Feleke Rahel, Geda Biftu, Teji Roba Kedir, Weldegebreal Fitsum
Haramaya University, Hiwot Fana Specialized University Hospital, Harar, Ethiopia.
School of Nursing and Midwifery, College of Health and Medical Sciences, Haramaya University, Harar, Ethiopia.

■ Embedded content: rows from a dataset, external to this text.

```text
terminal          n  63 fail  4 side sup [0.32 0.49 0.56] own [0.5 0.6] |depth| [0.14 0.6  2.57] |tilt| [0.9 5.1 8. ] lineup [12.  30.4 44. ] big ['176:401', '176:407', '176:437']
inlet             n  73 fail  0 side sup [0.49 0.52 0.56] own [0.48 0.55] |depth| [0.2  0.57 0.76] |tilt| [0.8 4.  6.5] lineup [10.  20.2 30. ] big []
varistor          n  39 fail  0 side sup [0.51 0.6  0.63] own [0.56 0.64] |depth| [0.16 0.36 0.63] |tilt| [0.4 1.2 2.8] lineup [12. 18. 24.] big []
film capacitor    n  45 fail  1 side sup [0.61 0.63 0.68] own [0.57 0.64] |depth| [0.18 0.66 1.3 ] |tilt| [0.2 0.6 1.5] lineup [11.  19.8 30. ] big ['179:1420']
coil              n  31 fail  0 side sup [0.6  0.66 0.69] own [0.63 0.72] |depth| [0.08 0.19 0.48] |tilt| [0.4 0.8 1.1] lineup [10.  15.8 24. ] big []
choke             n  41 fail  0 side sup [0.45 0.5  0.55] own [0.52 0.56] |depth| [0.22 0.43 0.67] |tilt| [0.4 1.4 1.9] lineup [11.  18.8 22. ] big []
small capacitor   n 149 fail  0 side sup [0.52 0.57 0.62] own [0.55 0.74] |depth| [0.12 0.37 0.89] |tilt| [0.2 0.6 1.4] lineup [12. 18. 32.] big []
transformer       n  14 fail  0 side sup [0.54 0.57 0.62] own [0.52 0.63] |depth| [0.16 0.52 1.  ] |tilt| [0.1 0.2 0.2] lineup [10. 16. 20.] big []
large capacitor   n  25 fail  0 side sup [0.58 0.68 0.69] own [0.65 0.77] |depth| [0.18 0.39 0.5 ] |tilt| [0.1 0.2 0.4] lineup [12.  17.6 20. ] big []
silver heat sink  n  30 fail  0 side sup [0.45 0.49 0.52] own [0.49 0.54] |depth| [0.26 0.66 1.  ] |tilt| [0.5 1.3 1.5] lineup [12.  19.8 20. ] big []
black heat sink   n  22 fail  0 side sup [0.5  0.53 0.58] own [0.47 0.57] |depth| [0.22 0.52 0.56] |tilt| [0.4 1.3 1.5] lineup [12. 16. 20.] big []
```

SAGE Open Med. 2020 Feb 10;8:2050312120906076. doi: 10.1177/2050312120906076. eCollection 2020.
Antiretroviral treatment failure occurred when the antiretroviral regimen is unable to control HIV infection. There is no information on antiretroviral therapy failure in this study area.
The aim of this study was to assess the magnitude and associated factors of antiretroviral therapy failure among HIV-positive adult patients in Harar public hospitals from January to February 2018.
An institution-based cross-sectional study was conducted using chart review data from February 2005 to July 2017. Systematic sampling technique was used to include a sample of 1094 patient charts. Data were analyzed by Statistical Package for Social Sciences version 20.0. Statistical significance was considered at < 0.05.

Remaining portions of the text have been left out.